3.2 Travelling shockwave

Here we examine the solution of BE when the initial condition contains a shockwave discontinuity:

$$\begin{aligned} u(x,0) = \left\{ \begin{array}{cl} 1 &{} (0\le x\le 1.5) \\ 0 &{} (1.5 < x \le 3.0). \end{array} \right. \end{aligned}$$
(20)

The boundary conditions are \(u(0,t) = 1\) and \(u(3,t) = 0\). These conditions require the initial shockwave to travel in the direction of increasing x. We ran the simulation until the shockwave discontinuity arrived at \(x=3.0\). This insures that the boundary condition at \(x=3.0\) is obeyed throughout the simulation. For this flow problem, no exact analytical solution is known. Thus we compared the results of our Q-CFD solver to that of a C-CFD solver. We plot the results for both solvers in Fig. 3

Fig. 3
figure 3

Comparing quantum and classical BE solvers for a travelling shockwave flow. We plot the results of our quantum BE solver (Q-CFD) and a classical BE solver (C-CFD) at four times: a \(t=0.00\); b \(t=0.83\); c \(t=1.67\); and d \(t=2.50\). We see that the results of both solvers are in excellent agreement. As explained in Sect. 2, the flow velocity u and the time t are dimensionless

for \(t=0\), 0.83, 1.67, and 2.5. We see that: (i) the quantum BE algorithm successfully converged even though the flow contained a travelling shockwave discontinuity; and (ii) the Q-CFD results are in excellent agreement with that of the C-CFD solver. Finally, notice that both solvers slightly rounded the kinks in the flow solution by comparable amounts.

4 Conclusion

In this paper we have applied the quantum PDE algorithm of Reference [8] to BE in one-spatial dimension. We numerically simulated the quantum algorithm’s application to inviscid flows with and without a shockwave. The results found were compared to an exact solution which is known when no shockwave is present in the flow, and to a standard CFD simulation when a shockwave is and is not present. Agreement was excellent, and the quantum algorithm’s error was seen to be of the same order as that of the classical CFD simulation. We underscore that the quantum algorithm successfully converged to the solution even when a shockwave was present.

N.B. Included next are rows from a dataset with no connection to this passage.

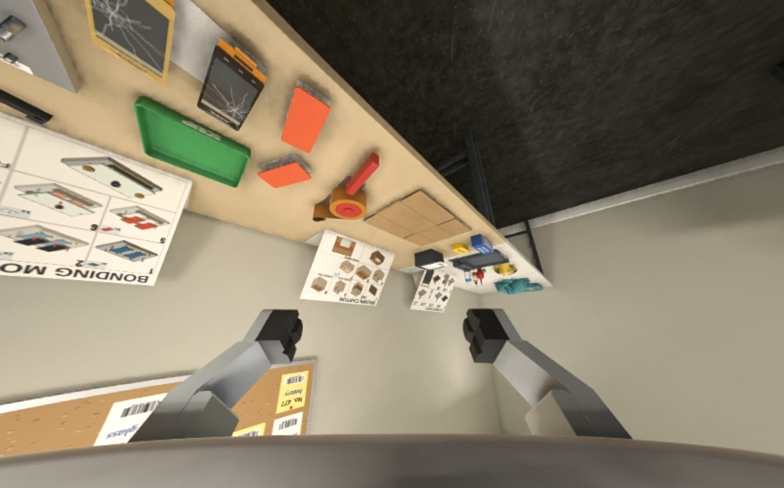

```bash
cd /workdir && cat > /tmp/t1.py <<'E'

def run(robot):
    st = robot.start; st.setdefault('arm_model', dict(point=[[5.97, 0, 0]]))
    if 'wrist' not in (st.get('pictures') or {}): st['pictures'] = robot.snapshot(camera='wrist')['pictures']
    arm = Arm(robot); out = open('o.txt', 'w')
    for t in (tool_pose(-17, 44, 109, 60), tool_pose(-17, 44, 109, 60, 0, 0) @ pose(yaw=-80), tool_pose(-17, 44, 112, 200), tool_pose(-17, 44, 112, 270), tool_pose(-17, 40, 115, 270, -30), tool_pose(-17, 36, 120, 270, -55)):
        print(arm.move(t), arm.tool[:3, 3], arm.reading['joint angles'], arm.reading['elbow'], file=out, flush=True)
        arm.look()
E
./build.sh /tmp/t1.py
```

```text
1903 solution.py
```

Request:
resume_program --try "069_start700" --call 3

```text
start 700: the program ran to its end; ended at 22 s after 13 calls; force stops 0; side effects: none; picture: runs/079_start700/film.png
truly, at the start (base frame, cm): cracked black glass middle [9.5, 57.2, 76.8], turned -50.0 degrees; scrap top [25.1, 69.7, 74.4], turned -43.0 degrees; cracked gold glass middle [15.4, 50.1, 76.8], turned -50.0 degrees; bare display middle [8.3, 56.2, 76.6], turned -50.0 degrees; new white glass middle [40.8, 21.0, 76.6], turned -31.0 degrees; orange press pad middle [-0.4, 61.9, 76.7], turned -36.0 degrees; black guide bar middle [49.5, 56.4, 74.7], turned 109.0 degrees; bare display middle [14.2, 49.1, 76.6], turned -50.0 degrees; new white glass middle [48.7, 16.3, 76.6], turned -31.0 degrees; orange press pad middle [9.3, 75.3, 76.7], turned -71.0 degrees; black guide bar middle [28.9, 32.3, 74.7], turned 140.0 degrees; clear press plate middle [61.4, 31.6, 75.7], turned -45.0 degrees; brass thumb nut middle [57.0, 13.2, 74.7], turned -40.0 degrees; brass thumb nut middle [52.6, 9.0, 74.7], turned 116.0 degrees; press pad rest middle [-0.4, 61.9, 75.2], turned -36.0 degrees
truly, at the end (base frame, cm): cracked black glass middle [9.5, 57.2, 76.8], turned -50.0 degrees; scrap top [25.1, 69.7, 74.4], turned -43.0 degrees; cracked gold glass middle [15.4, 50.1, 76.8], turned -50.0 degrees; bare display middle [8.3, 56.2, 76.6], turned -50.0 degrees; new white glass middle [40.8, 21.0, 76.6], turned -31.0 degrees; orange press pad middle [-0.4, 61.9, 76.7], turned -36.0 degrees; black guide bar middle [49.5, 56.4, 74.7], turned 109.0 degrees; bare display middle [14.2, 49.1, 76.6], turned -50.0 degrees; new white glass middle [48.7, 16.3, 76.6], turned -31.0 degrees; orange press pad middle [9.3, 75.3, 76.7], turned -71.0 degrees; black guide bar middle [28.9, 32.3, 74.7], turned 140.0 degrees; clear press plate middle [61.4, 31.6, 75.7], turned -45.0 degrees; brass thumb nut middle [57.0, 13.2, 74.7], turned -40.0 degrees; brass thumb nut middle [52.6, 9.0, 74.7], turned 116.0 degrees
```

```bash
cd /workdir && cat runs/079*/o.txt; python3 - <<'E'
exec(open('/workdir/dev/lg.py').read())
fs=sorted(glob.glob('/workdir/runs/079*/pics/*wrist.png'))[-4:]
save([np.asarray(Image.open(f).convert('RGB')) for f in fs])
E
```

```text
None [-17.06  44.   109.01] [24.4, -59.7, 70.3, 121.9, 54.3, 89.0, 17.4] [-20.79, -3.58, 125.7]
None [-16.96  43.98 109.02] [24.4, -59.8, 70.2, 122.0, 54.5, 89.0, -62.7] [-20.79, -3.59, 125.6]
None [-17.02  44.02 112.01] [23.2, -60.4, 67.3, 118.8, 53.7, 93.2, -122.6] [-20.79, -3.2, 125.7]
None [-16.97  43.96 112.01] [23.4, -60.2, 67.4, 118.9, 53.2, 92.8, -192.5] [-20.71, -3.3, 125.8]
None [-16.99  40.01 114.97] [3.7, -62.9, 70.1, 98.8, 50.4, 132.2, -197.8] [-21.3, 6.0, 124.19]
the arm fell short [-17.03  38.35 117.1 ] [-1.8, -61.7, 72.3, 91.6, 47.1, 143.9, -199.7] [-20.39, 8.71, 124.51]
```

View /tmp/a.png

We also discussed the computational complexity and speedup of the quantum BE algorithm which was found to be identical to that of the quantum PDE [8] and ODE [14] algorithms. It was shown that there is a quadratic (exponential) speedup over classical random (deterministic) algorithms for non-smooth driver functions which is the computationally most challenging case. It is important to note that this speedup is only expected to occur when the quantum algorithm is run on a quantum computer. Numerical simulation of the quantum algorithm on a classical computer is not expected to show a quantum speedup as classical computers do not generate the quantum entanglement or state superposition that underlie the speedup.

To close, we list a few useful directions for future work:

  • Application of the quantum PDE, NS, and BE algorithms to problems in two or more spatial dimensions;

  • Determining the quantum circuit implementation of the quantum PDE algorithm; and

  • Applying the quantum NS and BE algorithms to more complex flows.